Baldwin poured him more. ‘So I can understand why he should have killed Lady Lucy, if you are right. She was a barrier to his advance.’
‘There are stories that she was tortured?’
Baldwin nodded.
‘I dare say he tried to make her hand him her lands. When he failed, he killed her. A savage, brutal man.’
‘Clearly. What of the land between here and the river? Madam Isabel and Malkin feel it is theirs and yet you hold it.’
‘I do.’ Odo grimaced for some little while, then tilted his head and nodded. ‘It was theirs, and when they lost it, Sir Geoffrey had it along with his other lands. I bought it from him. Ach! I’m not proud to take advantage of the situation, but I have a duty to Lord de Courtenay. That land creates a buffer between Monkleigh and Fishleigh. I thought it made sound sense to purchase it, and Sir Geoffrey was keen enough to take my money. Now I realise he put my money straight into his own purse. He intends to win back the land for his own master.’

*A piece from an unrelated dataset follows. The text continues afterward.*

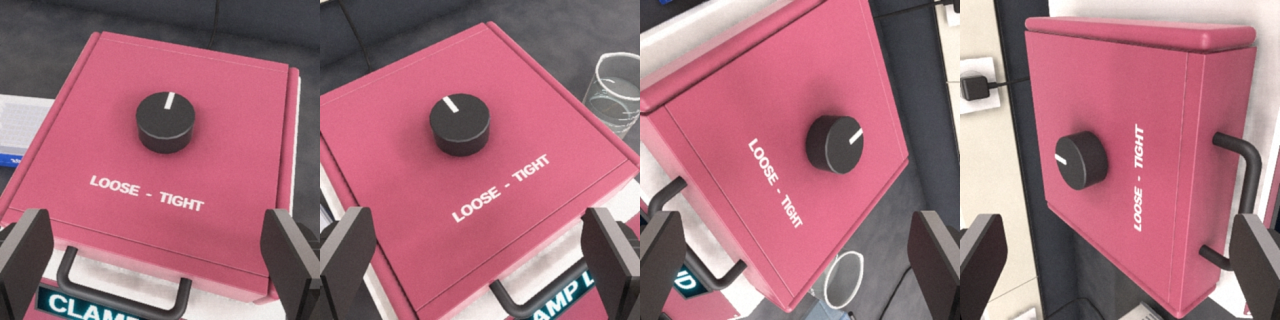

‘I can understand that,’ Simon said, ‘and I can see how he might have sought to remove Lady Lucy. I suppose Ailward could have possibly tried to win back his lands in the future, so Sir Geoffrey had him killed: but I can see no reason why he should have killed Hugh.’
‘Hugh?’ Sir Odo asked, perplexed.
‘My friend’s servant, who used to live a little way up here,’ Baldwin said.
‘Ah, yes. I heard of that. The fire?’
‘That was what the coroner said,’ Simon said without conviction.
‘Sir Edward?’ Sir Odo gave a humourless laugh. ‘Oh, yes. He’d agree to whatever Sir Geoffrey suggested to him. They are close, those two. But then, both serve the same lord.’
‘Despenser?’ Baldwin confirmed.
‘Yes. And the coroner knows where his loyalties lie.’
‘Why would he seek to remove Hugh?’ Baldwin asked with a frown.
‘If I’m right and he wants all my lands this side of the river, the first thing he’d do would be to launch raids on the outlying farms and properties. Well, on the same night he attacked my man Robert Crokers, and then your man up here. Didn’t kill Robert, but then he probably thought that a man who was so high in my household would be too much of a provocation to me. It would force me to react. So he took your man instead. He left a message for me at Robert’s, and killed someone else to show he wasn’t scared. Both parcels of land are close to his estates.’
‘So it would be easy for him to get an armed force to them without being seen,’ Baldwin noted.
‘Of course. I’ve been on edge ever since,’ Odo said, drinking more wine and wiping his mouth with the back of his hand. ‘I’ve a chain of men with horses at different places between all the outlying farms, just in case of another attack.’
‘That was how you arrived today?’ Simon asked. ‘I wondered where you had sprung from.’
‘A messenger arrived to tell me that Sir Geoffrey set off from his hall earlier this evening. At first I was convinced he’d gone to ruin poor Robert’s house again, but there was no sign of his men there. So I thought to myself that he must have been heading this way instead, and we lashed our brutes to get here as quickly as we could. Just in time, too, from the look of it!’
‘It was in very good time,’ Baldwin said, but there was no warmth in his tone.